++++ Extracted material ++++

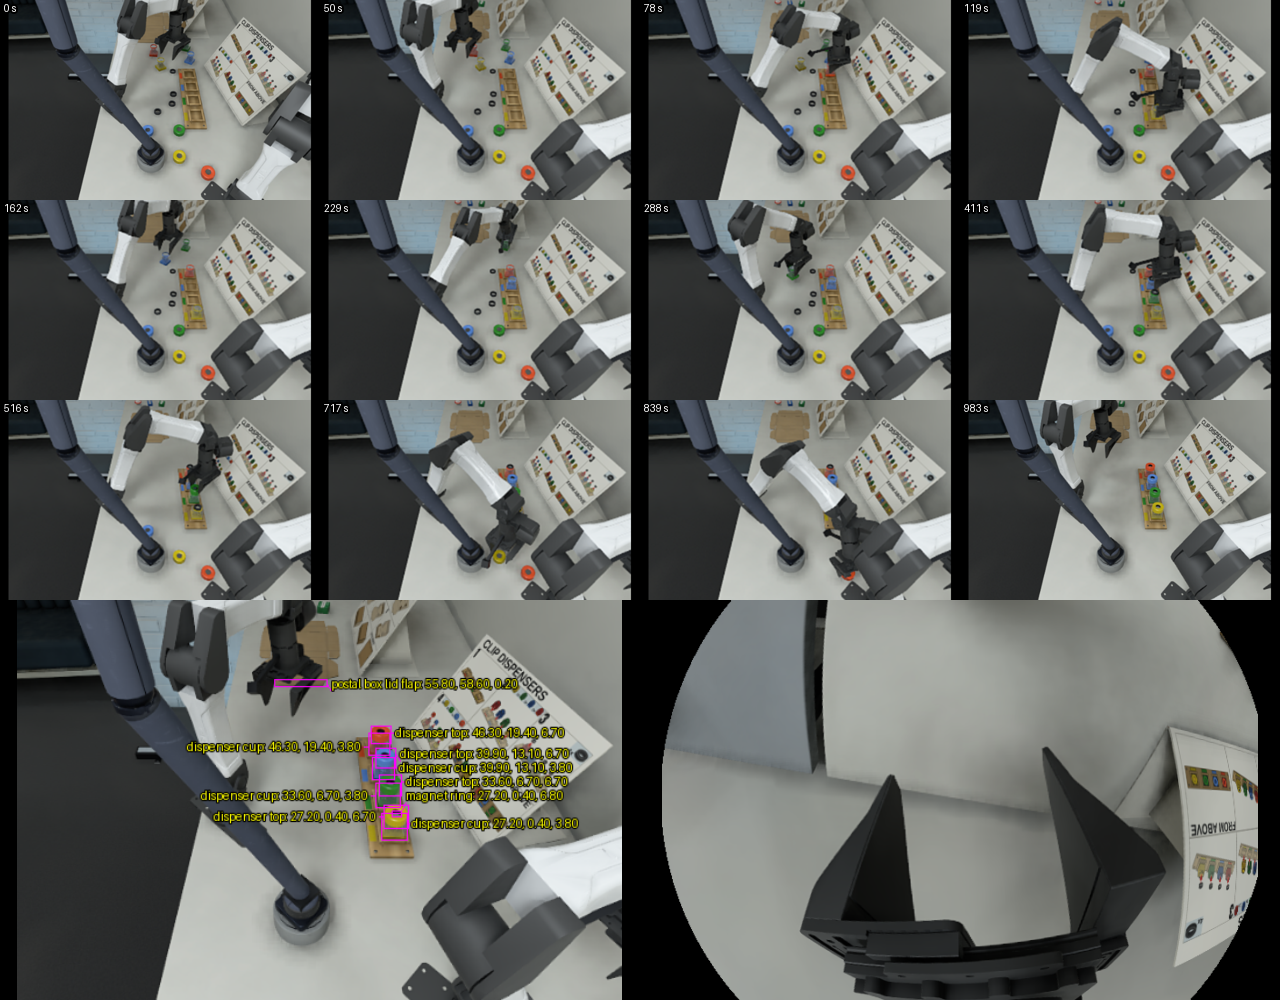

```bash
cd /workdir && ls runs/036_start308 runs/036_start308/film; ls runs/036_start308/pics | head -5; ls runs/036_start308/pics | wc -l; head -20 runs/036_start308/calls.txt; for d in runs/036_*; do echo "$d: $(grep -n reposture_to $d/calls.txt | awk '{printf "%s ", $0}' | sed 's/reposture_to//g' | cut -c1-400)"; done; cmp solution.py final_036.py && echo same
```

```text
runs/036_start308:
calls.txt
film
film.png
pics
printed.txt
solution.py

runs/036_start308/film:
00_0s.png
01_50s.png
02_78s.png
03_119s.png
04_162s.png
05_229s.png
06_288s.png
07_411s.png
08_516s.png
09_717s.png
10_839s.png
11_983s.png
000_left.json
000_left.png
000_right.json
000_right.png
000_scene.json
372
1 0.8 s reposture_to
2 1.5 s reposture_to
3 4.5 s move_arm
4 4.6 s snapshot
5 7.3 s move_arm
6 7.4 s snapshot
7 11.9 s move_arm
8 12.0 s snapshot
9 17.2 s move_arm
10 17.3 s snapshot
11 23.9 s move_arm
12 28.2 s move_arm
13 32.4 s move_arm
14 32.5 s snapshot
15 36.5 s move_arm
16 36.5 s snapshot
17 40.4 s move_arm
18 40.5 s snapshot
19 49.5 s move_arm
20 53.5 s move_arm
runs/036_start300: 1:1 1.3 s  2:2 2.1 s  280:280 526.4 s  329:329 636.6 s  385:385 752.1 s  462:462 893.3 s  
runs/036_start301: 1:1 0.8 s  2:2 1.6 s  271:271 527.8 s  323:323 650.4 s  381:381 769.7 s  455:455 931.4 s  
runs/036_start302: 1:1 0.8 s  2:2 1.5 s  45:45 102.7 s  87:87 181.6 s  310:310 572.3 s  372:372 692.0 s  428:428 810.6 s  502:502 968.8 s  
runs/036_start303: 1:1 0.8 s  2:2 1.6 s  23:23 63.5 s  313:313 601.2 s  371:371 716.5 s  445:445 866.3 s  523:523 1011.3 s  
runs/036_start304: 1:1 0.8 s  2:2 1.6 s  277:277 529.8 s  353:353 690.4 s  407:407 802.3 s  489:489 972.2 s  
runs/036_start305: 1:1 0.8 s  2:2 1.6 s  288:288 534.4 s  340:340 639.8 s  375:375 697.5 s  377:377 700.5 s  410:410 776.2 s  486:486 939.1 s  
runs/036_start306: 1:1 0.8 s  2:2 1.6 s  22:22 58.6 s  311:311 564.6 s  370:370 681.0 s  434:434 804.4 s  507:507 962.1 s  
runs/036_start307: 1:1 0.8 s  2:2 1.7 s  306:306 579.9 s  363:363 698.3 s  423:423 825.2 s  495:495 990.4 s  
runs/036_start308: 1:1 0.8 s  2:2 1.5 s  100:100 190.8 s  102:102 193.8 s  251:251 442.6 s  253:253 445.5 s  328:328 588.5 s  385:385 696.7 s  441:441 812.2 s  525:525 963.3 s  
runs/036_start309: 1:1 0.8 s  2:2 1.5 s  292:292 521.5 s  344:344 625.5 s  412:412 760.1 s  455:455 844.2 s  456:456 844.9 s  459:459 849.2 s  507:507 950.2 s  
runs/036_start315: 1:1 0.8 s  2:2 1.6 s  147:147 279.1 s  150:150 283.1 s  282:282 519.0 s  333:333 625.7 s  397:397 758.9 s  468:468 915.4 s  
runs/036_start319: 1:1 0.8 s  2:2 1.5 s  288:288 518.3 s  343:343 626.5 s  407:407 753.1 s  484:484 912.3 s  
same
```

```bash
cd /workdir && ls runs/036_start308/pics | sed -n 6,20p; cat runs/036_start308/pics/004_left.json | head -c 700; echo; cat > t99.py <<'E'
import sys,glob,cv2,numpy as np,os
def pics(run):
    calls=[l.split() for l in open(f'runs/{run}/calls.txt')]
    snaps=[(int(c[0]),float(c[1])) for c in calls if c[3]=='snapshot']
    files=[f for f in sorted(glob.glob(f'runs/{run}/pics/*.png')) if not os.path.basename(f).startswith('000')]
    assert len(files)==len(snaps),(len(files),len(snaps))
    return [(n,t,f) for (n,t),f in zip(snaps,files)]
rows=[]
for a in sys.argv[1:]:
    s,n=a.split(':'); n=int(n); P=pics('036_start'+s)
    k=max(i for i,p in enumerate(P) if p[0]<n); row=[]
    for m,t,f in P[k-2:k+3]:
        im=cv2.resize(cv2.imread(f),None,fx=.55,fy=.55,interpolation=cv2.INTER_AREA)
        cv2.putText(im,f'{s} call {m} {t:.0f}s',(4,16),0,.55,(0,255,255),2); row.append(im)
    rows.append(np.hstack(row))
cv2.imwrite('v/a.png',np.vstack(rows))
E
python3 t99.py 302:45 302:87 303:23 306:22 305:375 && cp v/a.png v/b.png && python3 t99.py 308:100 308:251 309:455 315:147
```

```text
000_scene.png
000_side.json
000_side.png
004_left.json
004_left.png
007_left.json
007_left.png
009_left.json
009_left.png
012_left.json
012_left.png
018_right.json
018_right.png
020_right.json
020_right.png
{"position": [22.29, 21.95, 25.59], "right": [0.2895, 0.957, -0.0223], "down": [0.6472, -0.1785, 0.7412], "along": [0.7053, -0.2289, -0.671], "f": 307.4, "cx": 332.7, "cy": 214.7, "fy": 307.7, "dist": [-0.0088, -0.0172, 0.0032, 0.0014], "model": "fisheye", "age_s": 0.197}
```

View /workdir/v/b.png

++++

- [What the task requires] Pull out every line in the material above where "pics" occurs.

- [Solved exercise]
cd /workdir && ls runs/036_start308 runs/036_start308/film; ls runs/036_start308/pics | head -5; ls runs/036_start308/pics | wc -l; head -20 runs/036_start308/calls.txt; for d in runs/036_*; do echo "$d: $(grep -n reposture_to $d/calls.txt | awk '{printf "%s ", $0}' | sed 's/reposture_to//g' | cut -c1-400)"; done; cmp solution.py final_036.py && echo same
pics
cd /workdir && ls runs/036_start308/pics | sed -n 6,20p; cat runs/036_start308/pics/004_left.json | head -c 700; echo; cat > t99.py <<'E'
def pics(run):
    files=[f for f in sorted(glob.glob(f'runs/{run}/pics/*.png')) if not os.path.basename(f).startswith('000')]
    s,n=a.split(':'); n=int(n); P=pics('036_start'+s)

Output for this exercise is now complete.